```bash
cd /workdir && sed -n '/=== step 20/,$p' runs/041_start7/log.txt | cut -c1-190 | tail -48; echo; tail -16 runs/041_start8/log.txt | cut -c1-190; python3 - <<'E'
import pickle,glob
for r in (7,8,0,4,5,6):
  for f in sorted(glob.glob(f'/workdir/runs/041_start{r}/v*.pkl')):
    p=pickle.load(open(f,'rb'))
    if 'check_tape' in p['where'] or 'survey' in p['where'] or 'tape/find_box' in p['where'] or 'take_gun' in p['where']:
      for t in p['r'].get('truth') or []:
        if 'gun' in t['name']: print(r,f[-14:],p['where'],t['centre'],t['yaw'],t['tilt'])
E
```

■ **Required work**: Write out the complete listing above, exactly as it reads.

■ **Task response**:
```bash
cd /workdir && sed -n '/=== step 20/,$p' runs/041_start7/log.txt | cut -c1-190 | tail -48; echo; tail -16 runs/041_start8/log.txt | cut -c1-190; python3 - <<'E'
import pickle,glob
for r in (7,8,0,4,5,6):
  for f in sorted(glob.glob(f'/workdir/runs/041_start{r}/v*.pkl')):
    p=pickle.load(open(f,'rb'))
    if 'check_tape' in p['where'] or 'survey' in p['where'] or 'tape/find_box' in p['where'] or 'take_gun' in p['where']:
      for t in p['r'].get('truth') or []:
        if 'gun' in t['name']: print(r,f[-14:],p['where'],t['centre'],t['yaw'],t['tilt'])
E
```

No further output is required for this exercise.